BentoMuseum: 3D and Layered Interactive Museum Map for Blind Visitors
Xiyue Wang, Seita Kayukawa, Hironobu Takagi, Chieko Asakawa · 2024 · Communications of the ACM · doi:10.1145/3617678
Summary
BentoMuseum proposes a novel museum map format designed to help blind visitors access the multidimensional information of a complex, multi-floor museum before and during a visit. Unlike conventional tactile maps that depict a single floor layout and struggle to convey volumetric or inter-floor structures, BentoMuseum is a stackable, 3D, and layered model — floors can be interlocked to explore vertical relationships between levels, or separated so any one floor can be placed on a large touch screen (a 12.9-inch iPad Pro) for horizontal audio-tactile exploration. Touchpoints on the model use conductive ink and touchscreen redirection to trigger a two-level audio guide: a short label on first tap and a 15-second description on second tap.
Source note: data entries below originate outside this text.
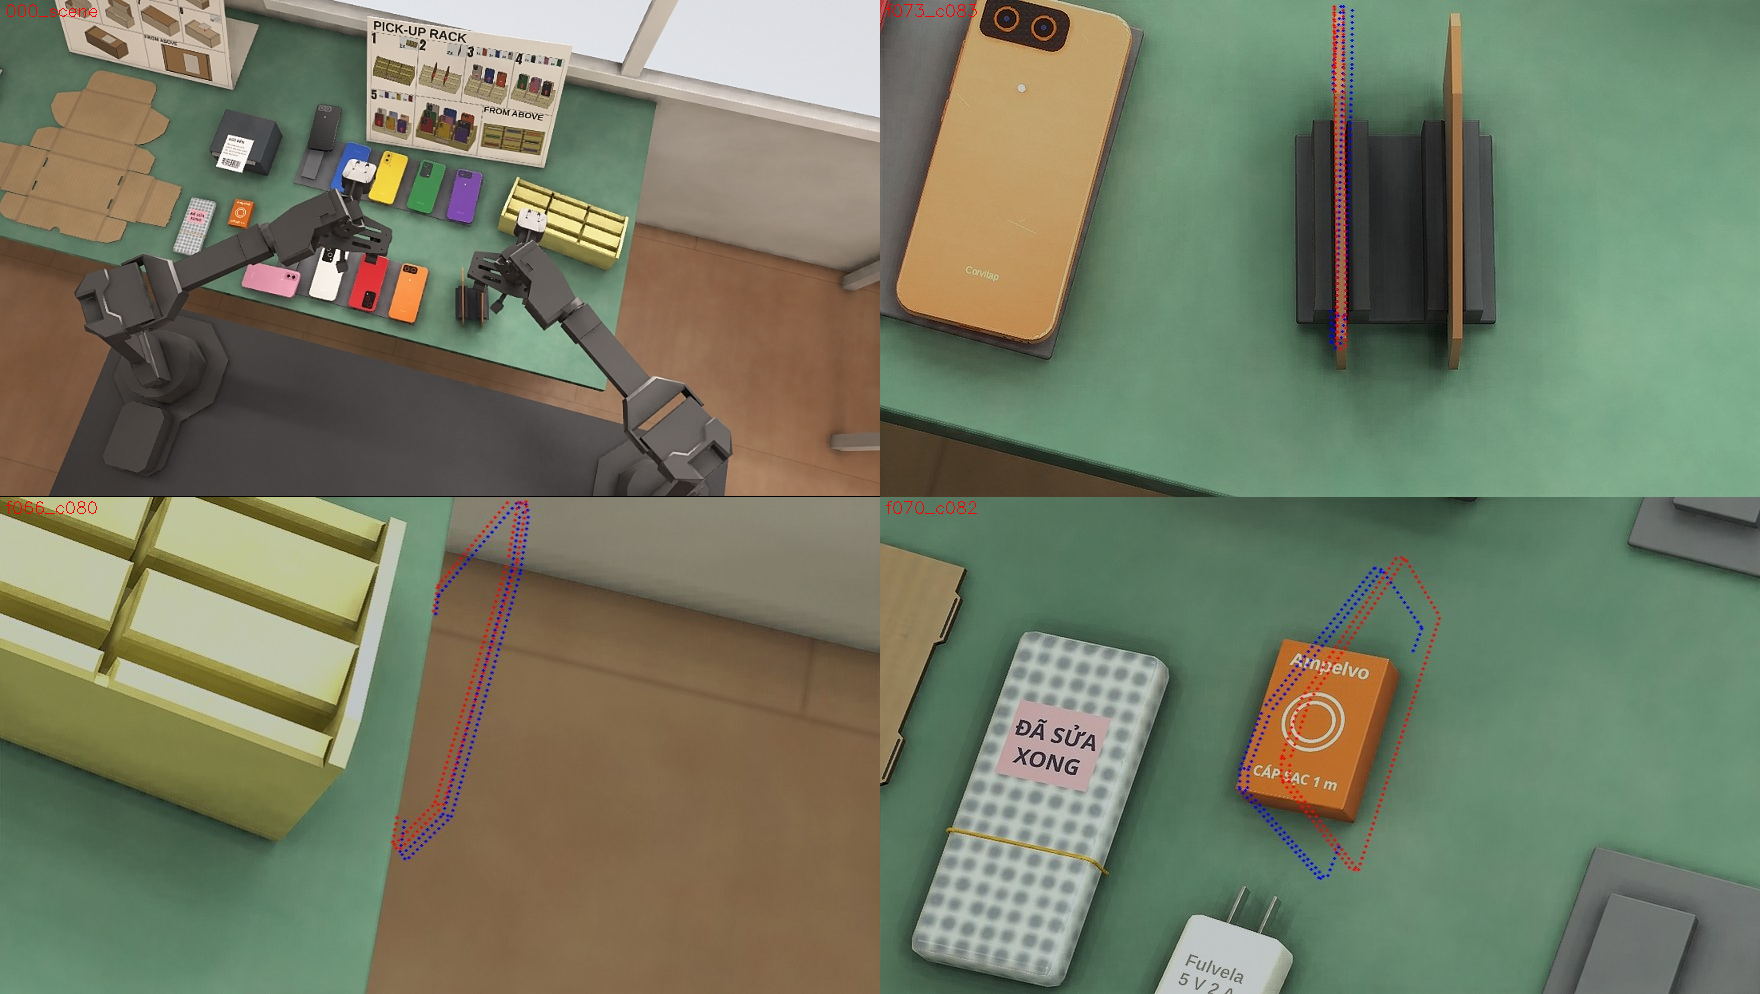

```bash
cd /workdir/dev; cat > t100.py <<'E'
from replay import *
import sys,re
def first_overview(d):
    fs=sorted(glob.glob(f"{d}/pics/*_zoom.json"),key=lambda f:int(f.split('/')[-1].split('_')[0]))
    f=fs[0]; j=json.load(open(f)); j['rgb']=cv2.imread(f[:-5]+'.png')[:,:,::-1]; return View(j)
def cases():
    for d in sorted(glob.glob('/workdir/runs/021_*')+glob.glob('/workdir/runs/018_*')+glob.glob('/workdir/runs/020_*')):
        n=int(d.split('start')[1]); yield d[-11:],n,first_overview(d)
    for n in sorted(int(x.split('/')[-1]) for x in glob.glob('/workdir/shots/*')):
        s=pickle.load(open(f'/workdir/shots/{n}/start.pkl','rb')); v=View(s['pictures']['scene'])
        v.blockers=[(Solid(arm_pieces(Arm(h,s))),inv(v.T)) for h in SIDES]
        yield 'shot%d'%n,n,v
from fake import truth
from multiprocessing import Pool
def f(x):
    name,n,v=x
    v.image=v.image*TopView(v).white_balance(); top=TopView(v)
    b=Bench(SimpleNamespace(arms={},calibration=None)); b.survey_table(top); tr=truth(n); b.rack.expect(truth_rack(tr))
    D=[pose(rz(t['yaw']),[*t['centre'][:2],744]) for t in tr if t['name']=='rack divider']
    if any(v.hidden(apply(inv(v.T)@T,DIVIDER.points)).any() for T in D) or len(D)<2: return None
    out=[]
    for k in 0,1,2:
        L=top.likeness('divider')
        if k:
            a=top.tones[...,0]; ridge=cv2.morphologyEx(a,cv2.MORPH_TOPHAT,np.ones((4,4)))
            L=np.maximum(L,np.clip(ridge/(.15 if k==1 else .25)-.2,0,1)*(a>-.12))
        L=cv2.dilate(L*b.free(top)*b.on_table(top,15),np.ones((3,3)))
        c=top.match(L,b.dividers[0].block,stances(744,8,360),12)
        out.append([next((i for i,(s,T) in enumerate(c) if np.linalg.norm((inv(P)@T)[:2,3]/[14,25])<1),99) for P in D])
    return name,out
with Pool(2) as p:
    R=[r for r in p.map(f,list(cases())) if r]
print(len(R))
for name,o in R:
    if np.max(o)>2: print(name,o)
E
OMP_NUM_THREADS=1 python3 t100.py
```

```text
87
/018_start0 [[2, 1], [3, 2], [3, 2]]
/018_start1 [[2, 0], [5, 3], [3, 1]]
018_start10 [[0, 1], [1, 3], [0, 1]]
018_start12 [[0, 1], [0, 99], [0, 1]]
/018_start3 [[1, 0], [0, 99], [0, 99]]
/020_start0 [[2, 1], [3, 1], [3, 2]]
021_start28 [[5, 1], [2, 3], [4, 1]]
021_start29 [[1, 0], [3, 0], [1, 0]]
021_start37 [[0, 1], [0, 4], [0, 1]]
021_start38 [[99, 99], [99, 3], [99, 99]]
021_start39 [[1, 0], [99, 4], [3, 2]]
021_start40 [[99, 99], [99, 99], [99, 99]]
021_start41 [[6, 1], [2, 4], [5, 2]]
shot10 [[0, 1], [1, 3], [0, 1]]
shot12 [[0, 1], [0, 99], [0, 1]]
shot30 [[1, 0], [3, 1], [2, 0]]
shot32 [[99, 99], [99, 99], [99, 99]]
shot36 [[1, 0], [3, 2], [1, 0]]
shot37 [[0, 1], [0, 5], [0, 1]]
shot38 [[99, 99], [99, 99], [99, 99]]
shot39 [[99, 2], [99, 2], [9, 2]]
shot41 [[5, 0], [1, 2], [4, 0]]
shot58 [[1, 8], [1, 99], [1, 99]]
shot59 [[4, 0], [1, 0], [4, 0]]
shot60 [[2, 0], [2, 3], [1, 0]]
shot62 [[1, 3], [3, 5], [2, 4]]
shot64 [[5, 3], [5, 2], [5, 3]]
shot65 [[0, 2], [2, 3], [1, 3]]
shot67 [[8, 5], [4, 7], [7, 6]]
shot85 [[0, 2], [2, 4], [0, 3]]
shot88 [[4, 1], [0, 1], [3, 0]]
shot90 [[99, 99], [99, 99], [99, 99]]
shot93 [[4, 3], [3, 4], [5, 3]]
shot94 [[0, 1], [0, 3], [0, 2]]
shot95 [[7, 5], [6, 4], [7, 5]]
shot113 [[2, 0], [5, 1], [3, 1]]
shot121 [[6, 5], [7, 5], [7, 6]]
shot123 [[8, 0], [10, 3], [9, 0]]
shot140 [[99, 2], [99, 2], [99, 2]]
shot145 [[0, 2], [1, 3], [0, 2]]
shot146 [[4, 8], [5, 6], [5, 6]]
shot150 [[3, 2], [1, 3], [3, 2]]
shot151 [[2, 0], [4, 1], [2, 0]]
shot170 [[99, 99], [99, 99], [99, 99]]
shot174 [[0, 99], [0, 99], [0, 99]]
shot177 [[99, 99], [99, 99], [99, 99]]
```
The system supports two modes — Exploration (free touch of exhibits and intersections) and Navigation (finger-traced routing between a start and destination). The authors designed the system through participatory sessions with a blind interaction designer, museum staff, and blind visitors at Miraikan, the National Museum of Emerging Science and Innovation in Tokyo. Three information types — structural attractions, exhibits, and facilities — are rendered as 3D shapes, 2D relief outlines, and volumetric symbols respectively, following prior design guidance. The paper reports a user study in which 12 first-time blind visitors used the system to design a personalised museum tour, built a mental map, and then walked the tour with a museum guide.
Key findings
All 12 participants completed the tour-design task within 45 minutes and rated the system highly for usefulness (Q4 median 6.5/7) and enjoyment (Q6 median 6.5/7). Nine of 12 (75%) built a Level-5 mental map — recalling every chosen exhibit and its precise location — with a further two reaching Level 4 (exhibit plus floor). Participants strongly agreed that the system gave them an overall image of the museum (Q1 median 7) and that being able to decide their own route was important (Q3 median 7). The fully stacked external 3D structure and the partially stacked inter-floor view (Q7–Q8) were the most positively rated elements, because they communicated vertical relationships — the Oval Bridge, Dome Theatre, and escalator sequences — that cannot be conveyed by a flat tactile map. Having a rough mental map translated into behavioural gains on the actual visit: participants reported improved orientation, greater confidence they would not get lost, and a sense of autonomy. Usability weaknesses were concentrated in the touch interaction: double-tap activation was hard for some participants and triggered unintended sounds during exploration, and the 10mm intersection markers were too small for reliable finger registration.
Relevance
For accessibility practitioners working on museums, cultural venues, or any large multi-floor public building, this paper demonstrates that pre-visit information is not just about alt text on a website — the spatial and structural dimensions of a venue are a first-class accessibility requirement. The three-category design framework (structural attractions, exhibits, facilities, each with a matching representation strategy) is directly reusable when briefing tactile-map vendors or specifying 3D-printed models. The authors also show that consumer-grade hardware — an iPad, a resin 3D printer, and conductive ink — is sufficient to build interactive audio-tactile models, which lowers the cost barrier for venues considering this approach. Key limitations: the study involved 12 participants at a single science museum with distinctive architecture, and all participants had prior tactile-graphics or 3D-model experience, so the findings may not generalise to first-time tactile users or to venues with more conventional layouts.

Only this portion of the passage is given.